2 minute read

It’s an understatement to say that the nature of marketing has evolved at a breakneck pace.  The dizzying array of multi-channel options and their need for almost real-time attention to measurement and optimization has transformed marketing from a conceptual art form into something akin to hedge fund analysis.  And while there has always been the call, the need to bridge gaps in measurement and accountability has never been greater.

Take the example of an online pet supplies company.  With their old analytics service, they could tell that a major competitor was suddenly attracting significantly more traffic than they were.  That was a problem.  The bigger problem was that they didn’t know why and couldn’t take appropriate action as a result.

The measurement gap – how the competitor was driving lots of new traffic – led to the accountability gap – what they could do about it and how to measure the effectiveness of their own effort.

Using Alexa’s site comparison feature, they were quickly able to determine that their competitor was putting almost all of their eggs (dog bones) in the Facebook basket.  Through an ongoing series of promotions, that company had rapidly built a very large Facebook following, and was stoking the fires of that following by posting relevant content on Facebook almost hourly.  In fact, they had nearly 50-times the number of Facebook likes and Facebook shares compared to other retailers in the category.  Not surprisingly, this proved to be a huge source of new traffic.

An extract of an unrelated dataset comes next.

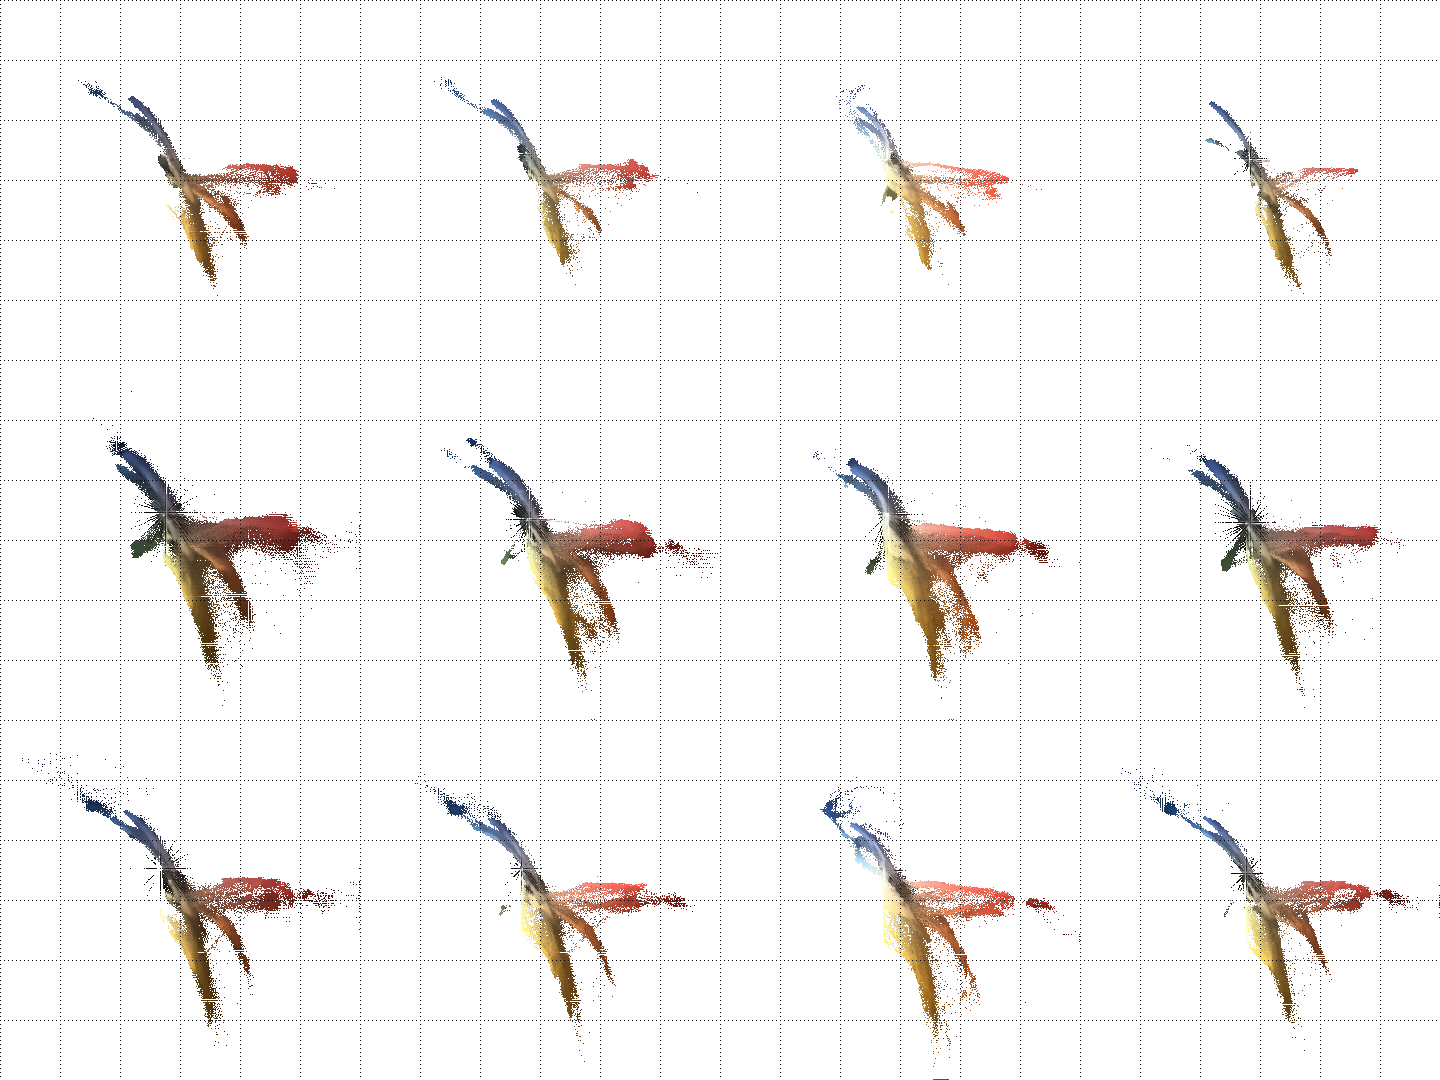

Without this information, a company would be powerless to launch an effective counterattack.  The best they could hope for would be to guess and get lucky – not a winning marketing strategy in the new world of measurement and accountability.

But should the pet supplies vendor counter with an identical campaign?  Maybe, but you’d have to know if the Facebook campaign was driving useful traffic for their competitor.  Again, we bridge the measurement and accountability gap.

Looking at the engagement metrics for their competitor’s site revealed a great deal about the effectiveness of the campaign.  Pageviews per user were much lower and bounce rate much higher after running the Facebook campaign.  However, time on site per user remained almost on par with other vendors in the category.

You could likely conclude that traffic to the competitor’s site engaged based on special offers for single products, and that those visitors were not browsing for or purchasing multiple products.

Should the original pet supplies store copy their competitor?  While having a strong Facebook presence has significant benefits in its own right for many businesses, the answer is far more nuanced.  If their competitor was only selling loss leader and low-margin products as a result of the Facebook campaign and not getting multiple purchases or downstream customer loyalty, it might not be a good idea to duplicate the effort.

In this case, taking a slightly different approach that rewards customer loyalty is more appropriate.  Either way, they have a theory that can easily be tested and measured with their own business.

Here, we’ve crossed the measurement divide, and have now shown how data can lead to significantly greater accountability as well.  What are your competitors doing right now? Is it working?  Are they attracting your audience away from you?  What should you be doing about it?  Alexa is built from the ground up to help answer all of these questions.  To learn more, take a look at Alexa’s Marketing Stack to see how we can help bridge the measurement and accountability gaps for you.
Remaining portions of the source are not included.